6. Fiona

15.2K 1.3K 7
                                    

Gadis itu membungkuk pelan kemudian menjulurkan kaki kanannya. Kaki tersebut kemudian mengayun tanpa menyentuh tanah. Selanjutnya dia berputar, melebarkan cape kuningnya sembari mengacungkan tongkat ritual yang penuh lonceng kecil pada ujung. Tongkat itu diarahkan ke langit, digerakkan seperti mengaduk-aduk udara seiring bunyi gemerincing yang dihasilkan.

Berada di jembatan layang yang menghubungkan dua paviliun Cith—bangunan bagian asrama Citrine, divisi spiritual—gadis itu memantapkan latihannya. Hanya hari ini waktu yang tersisa. Besok, dia harus sudah menarikan tarian pelindung supaya acara yang diselenggarakan Zaffir berjalan lancar. Ini tugas pertamanya, dan dia tahu tidak boleh ada kekacauan.

"Mengesankan sekali, Fiona."

Gerak gadis itu langsung berhenti. Dia sempat menoleh ke sana kemari sebelum melihat Dalga memberikan senyum dari atas jembatan. Fiona balas tersenyum—pipinya bersemu merah.

"Kau berlatih sendirian di sini?" tanya Dalga.

"Tadi yang lain juga di sini, tapi mereka sudah kembali beristirahat," jawab Fiona. "Tuan Dalga sendiri sedang apa di sini?"

"Oh, ayolah. Aku merasa tua kalau dipanggil tuan." Dalga pura-pura mendengus kesal. Melihat Fiona kebingungan, dan mengucapkan kata maaf, laki-laki itu tersenyum. Dia menumpukan sikunya untuk menopang dagu. "Selamat telah terpilih memimpin ritual pemberkatan untuk besok."

"Terimakasih. Apa tuan—.. maksudku Dalga akan datang ke sana juga besok?"

"Tentu saja. Semuanya juga menanti-nantikan ritual untuk Zaffir. Ini acara yang besar." Dalga menarik diri. Dia melihat Fiona secara tidak sengaja saat akan ke ruang dewan tadi. Rapat yang merepotkan seperti biasa. "Kalau begitu, silakan diteruskan."

"Ah, ya.." Fiona agak kecewa melihat laki-laki itu pergi begitu cepat. Dalga adalah kepala asrama Cith, jadi sudah pasti dia sibuk. Fiona lebih sering melihatnya dari kejauhan. Sungguh beruntung laki-laki itu menyapanya kali ini. Apakah Fiona boleh bersorak gembira karena jelas-jelas Dalga berhenti sejenak hanya untuk menyapanya?

***

"Quon! Quon!" Seseorang mengetuk pintu kamar. Gadis itu—Ana membuka pintu kamar setelah Quon menyahut. "Mau ikut ke Zaffir bersama? Semuanya sudah siap."

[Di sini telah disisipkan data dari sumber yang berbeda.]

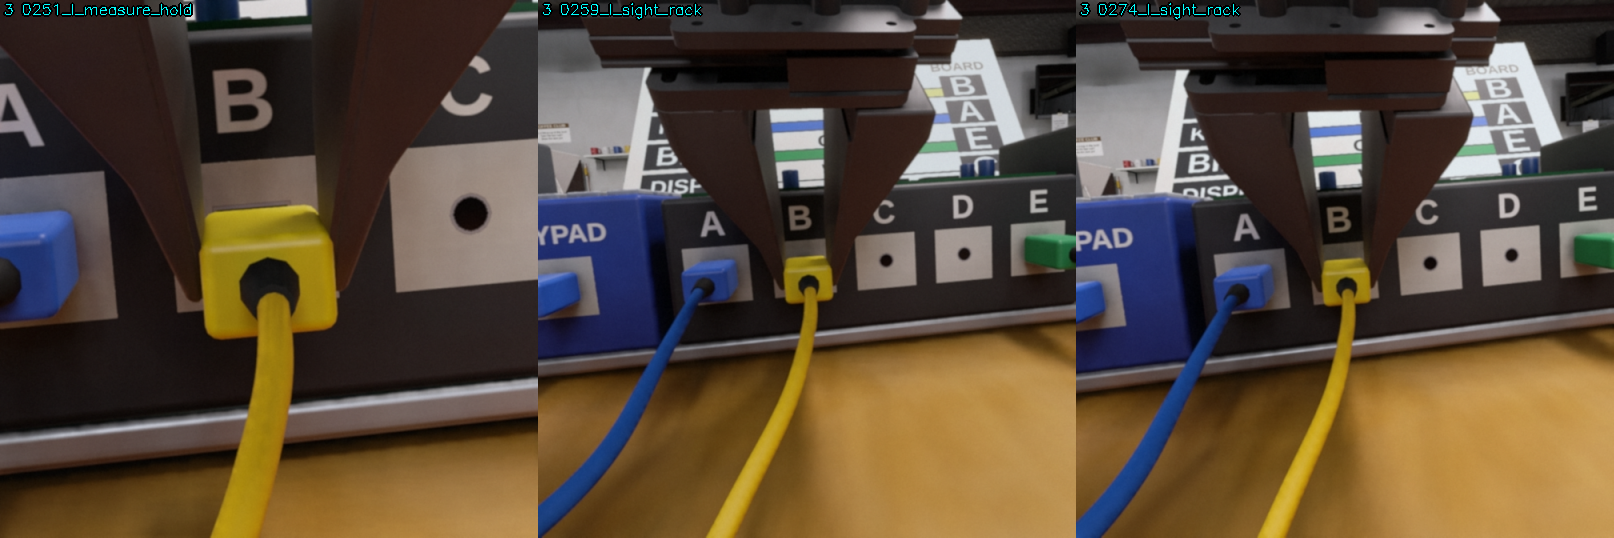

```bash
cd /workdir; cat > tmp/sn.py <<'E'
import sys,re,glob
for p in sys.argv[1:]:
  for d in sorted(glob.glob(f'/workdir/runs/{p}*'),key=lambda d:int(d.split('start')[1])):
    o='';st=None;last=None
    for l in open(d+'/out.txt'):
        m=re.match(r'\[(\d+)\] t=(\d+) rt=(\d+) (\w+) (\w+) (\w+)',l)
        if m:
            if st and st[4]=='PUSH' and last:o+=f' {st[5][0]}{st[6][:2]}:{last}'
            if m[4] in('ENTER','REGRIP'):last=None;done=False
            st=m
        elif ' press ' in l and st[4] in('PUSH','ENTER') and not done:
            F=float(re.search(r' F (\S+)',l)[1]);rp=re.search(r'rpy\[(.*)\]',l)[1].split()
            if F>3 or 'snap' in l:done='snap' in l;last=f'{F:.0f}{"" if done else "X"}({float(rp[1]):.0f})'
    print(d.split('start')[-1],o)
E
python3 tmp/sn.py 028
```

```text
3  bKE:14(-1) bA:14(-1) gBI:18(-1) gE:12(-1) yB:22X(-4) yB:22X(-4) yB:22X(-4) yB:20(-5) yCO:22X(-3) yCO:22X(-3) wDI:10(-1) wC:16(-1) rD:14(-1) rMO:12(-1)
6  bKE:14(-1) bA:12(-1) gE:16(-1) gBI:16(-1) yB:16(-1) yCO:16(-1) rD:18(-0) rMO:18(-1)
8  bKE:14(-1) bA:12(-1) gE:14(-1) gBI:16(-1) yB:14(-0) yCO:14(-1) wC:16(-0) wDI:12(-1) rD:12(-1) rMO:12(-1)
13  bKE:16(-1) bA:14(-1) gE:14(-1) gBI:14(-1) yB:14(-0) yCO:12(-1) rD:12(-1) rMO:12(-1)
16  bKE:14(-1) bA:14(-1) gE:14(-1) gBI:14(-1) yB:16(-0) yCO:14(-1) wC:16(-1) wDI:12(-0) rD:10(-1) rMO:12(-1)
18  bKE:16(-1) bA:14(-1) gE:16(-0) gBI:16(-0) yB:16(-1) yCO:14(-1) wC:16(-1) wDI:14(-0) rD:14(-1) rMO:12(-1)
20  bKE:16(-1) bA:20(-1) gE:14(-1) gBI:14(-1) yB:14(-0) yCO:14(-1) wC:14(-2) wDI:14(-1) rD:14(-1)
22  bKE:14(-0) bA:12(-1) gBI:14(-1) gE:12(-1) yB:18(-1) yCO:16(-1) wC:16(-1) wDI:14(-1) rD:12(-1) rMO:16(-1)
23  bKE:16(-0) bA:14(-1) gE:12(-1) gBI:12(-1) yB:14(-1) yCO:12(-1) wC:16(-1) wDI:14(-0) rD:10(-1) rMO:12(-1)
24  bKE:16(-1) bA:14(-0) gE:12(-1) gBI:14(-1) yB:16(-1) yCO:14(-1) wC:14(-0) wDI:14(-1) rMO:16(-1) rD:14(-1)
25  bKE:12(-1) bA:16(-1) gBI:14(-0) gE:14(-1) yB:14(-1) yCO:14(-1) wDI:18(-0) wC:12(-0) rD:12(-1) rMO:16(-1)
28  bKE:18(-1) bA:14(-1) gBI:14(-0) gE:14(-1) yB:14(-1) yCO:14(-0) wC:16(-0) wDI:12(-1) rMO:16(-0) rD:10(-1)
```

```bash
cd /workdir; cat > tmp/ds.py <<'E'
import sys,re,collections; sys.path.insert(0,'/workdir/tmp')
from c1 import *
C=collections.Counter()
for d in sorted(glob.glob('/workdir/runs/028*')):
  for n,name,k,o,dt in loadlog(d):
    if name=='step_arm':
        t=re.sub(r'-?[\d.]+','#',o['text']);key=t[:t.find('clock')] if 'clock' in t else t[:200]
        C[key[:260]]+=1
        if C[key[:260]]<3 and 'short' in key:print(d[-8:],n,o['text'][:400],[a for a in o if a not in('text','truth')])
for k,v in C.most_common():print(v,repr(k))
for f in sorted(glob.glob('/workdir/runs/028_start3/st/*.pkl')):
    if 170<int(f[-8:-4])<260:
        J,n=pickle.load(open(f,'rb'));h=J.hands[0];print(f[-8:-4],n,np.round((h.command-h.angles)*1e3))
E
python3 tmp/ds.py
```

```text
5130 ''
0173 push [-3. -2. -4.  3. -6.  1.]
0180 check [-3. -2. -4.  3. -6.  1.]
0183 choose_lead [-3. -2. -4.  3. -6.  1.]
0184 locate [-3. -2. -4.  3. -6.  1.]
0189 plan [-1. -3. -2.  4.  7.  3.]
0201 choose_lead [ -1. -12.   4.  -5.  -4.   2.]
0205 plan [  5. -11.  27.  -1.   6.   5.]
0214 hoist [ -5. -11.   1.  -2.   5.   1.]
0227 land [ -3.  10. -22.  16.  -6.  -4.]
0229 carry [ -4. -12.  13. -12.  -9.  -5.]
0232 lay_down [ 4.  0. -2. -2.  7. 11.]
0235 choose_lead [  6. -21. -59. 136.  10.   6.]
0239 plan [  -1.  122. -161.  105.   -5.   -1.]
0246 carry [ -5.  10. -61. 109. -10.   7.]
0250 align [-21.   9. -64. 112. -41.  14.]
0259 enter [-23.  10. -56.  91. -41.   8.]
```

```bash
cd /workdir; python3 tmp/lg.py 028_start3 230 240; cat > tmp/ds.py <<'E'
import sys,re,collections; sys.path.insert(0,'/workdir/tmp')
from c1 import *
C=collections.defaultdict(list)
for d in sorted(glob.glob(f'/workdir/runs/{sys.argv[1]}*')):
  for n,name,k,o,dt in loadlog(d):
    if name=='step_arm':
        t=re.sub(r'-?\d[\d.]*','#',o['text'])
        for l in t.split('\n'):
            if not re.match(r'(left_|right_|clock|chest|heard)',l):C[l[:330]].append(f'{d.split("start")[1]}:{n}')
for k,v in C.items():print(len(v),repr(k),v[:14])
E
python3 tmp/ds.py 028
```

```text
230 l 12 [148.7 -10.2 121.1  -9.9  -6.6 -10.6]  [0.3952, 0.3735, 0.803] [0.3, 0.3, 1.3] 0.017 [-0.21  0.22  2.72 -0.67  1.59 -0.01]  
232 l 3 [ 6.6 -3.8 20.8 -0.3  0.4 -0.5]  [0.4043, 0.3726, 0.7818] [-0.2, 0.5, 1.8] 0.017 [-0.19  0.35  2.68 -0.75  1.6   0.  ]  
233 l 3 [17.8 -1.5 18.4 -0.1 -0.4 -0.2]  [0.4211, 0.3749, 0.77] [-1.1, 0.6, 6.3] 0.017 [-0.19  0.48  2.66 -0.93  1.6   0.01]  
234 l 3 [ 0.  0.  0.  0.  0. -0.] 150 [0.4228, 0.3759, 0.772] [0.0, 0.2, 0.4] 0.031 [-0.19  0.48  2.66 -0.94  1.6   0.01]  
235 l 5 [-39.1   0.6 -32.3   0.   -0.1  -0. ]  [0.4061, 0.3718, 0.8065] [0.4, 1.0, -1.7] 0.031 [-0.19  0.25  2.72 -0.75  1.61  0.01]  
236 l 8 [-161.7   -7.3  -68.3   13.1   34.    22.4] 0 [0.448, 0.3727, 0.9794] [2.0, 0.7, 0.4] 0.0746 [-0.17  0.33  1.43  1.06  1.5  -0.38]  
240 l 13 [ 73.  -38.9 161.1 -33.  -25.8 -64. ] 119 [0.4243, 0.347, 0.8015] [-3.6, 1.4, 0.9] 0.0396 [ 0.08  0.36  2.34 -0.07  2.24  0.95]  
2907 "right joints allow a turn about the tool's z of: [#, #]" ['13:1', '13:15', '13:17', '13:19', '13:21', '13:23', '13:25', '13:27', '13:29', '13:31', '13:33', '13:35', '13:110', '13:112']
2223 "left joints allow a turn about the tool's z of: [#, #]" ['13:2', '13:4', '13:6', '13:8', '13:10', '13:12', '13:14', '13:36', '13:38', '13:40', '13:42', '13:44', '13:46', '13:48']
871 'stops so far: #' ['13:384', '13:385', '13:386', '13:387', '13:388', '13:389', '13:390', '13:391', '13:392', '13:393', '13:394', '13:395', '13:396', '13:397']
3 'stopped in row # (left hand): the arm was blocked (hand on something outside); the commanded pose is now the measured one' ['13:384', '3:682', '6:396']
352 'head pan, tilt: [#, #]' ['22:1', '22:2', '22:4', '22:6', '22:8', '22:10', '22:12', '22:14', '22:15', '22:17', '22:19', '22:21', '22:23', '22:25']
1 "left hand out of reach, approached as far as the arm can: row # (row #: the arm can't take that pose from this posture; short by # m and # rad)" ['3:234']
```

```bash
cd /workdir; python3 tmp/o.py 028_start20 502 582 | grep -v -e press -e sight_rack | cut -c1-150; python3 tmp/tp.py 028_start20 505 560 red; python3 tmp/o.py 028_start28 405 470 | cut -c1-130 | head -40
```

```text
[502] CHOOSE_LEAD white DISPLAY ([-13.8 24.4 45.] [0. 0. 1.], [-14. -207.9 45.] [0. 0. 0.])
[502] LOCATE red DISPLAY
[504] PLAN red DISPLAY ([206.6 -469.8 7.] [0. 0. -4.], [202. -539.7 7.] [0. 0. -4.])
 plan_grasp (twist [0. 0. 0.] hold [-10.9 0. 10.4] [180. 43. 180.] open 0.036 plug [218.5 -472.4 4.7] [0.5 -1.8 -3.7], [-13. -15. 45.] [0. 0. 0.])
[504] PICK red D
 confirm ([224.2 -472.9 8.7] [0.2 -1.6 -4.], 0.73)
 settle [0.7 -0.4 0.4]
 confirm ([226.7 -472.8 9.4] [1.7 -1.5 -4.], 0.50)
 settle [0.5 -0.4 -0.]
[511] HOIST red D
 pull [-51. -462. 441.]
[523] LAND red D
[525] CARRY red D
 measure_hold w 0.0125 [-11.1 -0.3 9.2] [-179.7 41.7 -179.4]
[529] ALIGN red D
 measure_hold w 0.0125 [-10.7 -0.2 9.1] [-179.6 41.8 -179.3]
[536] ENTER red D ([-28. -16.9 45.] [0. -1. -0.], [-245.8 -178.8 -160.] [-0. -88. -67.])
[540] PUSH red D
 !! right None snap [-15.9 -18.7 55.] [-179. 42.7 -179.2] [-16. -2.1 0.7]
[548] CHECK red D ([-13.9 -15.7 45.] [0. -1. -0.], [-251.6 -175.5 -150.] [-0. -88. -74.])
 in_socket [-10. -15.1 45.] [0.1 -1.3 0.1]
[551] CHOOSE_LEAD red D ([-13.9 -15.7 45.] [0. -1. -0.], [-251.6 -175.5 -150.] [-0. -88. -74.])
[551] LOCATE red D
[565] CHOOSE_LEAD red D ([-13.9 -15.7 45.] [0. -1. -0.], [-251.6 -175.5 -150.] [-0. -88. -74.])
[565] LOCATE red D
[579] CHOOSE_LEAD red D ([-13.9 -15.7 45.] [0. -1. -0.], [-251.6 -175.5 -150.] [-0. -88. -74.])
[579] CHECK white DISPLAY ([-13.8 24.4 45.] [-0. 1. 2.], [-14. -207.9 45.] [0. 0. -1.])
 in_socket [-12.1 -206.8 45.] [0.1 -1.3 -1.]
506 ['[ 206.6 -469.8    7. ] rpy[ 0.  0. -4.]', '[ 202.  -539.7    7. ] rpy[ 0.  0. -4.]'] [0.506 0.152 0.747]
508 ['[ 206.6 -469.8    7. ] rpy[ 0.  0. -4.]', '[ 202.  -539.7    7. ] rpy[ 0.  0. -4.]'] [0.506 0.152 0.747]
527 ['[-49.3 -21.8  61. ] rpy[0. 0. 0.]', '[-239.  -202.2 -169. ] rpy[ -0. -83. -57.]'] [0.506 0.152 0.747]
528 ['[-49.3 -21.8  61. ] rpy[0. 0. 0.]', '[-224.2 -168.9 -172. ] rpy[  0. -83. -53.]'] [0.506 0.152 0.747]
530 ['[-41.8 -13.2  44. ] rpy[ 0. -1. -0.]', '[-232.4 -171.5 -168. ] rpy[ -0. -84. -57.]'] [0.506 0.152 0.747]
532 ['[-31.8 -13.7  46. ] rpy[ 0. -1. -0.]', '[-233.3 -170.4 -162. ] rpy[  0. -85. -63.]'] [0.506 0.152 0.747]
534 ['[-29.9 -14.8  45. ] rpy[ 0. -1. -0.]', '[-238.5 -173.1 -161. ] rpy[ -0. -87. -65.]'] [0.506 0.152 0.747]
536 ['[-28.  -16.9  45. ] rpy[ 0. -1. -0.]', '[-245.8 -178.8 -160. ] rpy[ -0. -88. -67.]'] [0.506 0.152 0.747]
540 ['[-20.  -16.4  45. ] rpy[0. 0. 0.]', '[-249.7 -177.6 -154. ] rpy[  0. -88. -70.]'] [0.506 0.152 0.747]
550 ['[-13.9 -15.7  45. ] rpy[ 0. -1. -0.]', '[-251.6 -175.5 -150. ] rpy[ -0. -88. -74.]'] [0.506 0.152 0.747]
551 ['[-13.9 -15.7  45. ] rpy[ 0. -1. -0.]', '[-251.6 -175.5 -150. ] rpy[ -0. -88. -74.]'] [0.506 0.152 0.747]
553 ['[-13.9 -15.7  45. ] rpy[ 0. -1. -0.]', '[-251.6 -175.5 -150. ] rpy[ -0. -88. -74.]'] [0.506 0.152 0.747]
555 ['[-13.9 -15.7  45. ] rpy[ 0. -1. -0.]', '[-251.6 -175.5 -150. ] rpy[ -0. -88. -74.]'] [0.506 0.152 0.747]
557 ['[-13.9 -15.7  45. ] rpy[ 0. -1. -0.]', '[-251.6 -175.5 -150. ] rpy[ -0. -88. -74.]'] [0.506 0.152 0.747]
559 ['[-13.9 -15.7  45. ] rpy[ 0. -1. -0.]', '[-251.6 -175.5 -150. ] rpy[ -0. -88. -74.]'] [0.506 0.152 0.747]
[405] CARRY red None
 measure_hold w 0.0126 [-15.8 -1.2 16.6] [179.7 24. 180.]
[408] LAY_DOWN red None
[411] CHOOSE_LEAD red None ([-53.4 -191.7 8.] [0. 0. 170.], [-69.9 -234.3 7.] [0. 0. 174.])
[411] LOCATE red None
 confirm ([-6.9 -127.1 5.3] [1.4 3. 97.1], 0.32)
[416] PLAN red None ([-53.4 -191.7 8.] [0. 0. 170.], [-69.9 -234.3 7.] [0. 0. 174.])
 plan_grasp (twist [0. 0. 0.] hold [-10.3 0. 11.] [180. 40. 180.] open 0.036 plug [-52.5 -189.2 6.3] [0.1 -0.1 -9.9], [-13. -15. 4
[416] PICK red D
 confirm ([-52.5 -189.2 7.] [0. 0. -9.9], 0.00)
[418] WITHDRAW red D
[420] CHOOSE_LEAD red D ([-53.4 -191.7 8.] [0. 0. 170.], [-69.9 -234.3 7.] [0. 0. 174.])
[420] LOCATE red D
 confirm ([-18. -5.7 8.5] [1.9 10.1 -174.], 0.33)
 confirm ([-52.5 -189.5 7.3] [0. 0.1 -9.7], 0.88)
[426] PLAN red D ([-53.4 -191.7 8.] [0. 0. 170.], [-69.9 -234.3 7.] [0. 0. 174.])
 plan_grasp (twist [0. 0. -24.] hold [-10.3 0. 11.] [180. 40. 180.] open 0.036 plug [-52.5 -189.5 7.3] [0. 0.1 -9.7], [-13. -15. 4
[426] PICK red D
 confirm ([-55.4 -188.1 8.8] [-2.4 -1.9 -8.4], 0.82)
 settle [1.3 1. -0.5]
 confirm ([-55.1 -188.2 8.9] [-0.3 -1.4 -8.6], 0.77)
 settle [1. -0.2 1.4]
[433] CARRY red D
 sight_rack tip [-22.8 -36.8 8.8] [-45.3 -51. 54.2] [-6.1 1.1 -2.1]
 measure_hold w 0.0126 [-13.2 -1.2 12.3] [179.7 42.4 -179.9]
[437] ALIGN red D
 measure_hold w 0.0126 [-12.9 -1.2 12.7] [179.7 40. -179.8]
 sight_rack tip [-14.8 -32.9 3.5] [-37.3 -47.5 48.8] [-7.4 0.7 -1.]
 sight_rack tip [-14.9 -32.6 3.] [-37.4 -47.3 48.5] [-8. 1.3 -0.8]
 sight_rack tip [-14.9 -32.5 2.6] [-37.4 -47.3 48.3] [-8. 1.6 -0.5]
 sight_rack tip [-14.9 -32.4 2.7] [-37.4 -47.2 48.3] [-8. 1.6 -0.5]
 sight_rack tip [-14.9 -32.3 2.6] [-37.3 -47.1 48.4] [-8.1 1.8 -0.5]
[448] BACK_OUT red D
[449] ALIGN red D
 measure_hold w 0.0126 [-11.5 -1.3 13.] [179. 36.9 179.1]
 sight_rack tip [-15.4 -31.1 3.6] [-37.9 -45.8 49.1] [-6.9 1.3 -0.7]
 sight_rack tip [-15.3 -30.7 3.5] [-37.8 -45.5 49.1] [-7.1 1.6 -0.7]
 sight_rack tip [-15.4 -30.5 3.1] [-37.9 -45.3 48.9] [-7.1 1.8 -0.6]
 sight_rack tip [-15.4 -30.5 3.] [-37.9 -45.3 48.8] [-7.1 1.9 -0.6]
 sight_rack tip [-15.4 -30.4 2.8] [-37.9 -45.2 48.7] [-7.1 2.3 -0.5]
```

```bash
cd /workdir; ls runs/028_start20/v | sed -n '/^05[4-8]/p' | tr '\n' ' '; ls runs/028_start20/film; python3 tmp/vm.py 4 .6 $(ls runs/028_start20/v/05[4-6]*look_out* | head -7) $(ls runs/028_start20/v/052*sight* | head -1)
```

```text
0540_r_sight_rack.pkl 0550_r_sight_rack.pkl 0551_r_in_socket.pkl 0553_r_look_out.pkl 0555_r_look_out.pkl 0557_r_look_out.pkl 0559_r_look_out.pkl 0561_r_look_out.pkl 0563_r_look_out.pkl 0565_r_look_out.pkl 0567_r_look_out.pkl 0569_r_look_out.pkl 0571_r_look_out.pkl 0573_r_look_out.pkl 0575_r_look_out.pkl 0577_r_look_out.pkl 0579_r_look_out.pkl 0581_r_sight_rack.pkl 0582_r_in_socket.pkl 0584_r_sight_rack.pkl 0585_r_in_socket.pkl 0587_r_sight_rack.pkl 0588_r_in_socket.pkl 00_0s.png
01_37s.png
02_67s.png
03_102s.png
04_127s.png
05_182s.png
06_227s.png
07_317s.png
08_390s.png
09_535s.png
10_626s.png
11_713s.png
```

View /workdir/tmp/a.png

Quon saat itu tengah berbaring dengan kedua kakinya terangkat ke atas. Dia sangat kerepotan memakai kaus kaki. Seragamnya yang sudah susah-susah dia pakai dan kancingkan jadi kusut bukan main setelah tubuhnya berguling-guling di atas karpet. Ana sampai-sampai tidak tahu harus mengucapkan apa pada gadis urakan itu.

"Ada apa di Zaffir?" tanyanya sebelum menendang-nendang kayu kerangka ranjang. Demi apa pun! Kenapa tiba-tiba kaus kakinya jadi sempit?

"Ada ritual pemberkatan di sana. Setiap ada acara besar, pasti diadakan ritual. Apalagi kali ini di Zaffir. Kita bisa melihat wajah-wajah calon ksatria baru tahun ini. Ada Cyde juga!"

Ana pernah menggembor-gemborkan soal betapa kerennya kepala-kepala asrama tiap divisi, termasuk Cyde. Tidak mengherankan karena dia punya wajah yang tampan dan semua anak menghormati serta mengaguminya. Apalagi Zaffir boleh dikatakan sebagai asrama khusus laki-laki. Memang ada siswa perempuan di sana, namun jumlahnya bisa dihitung jari, dan kemampuannya tentu tidak main-main.

"Ritual pemberkatan. Membosankan," gumam Quon yang mendesis sebal. Menyerah menarik-narik kaus kakinya, dia memutuskan langsung memakai sepatu saja. "Kau pergi saja. Aku tidak tertarik."

"Kau yakin? Semuanya akan pergi, jadi tinggal kau saja yang di sini."

"Aku mau pergi ke tempat lain." Quon melompat berdiri. Menunjukkan deretan giginya, gadis itu tersenyum lebar.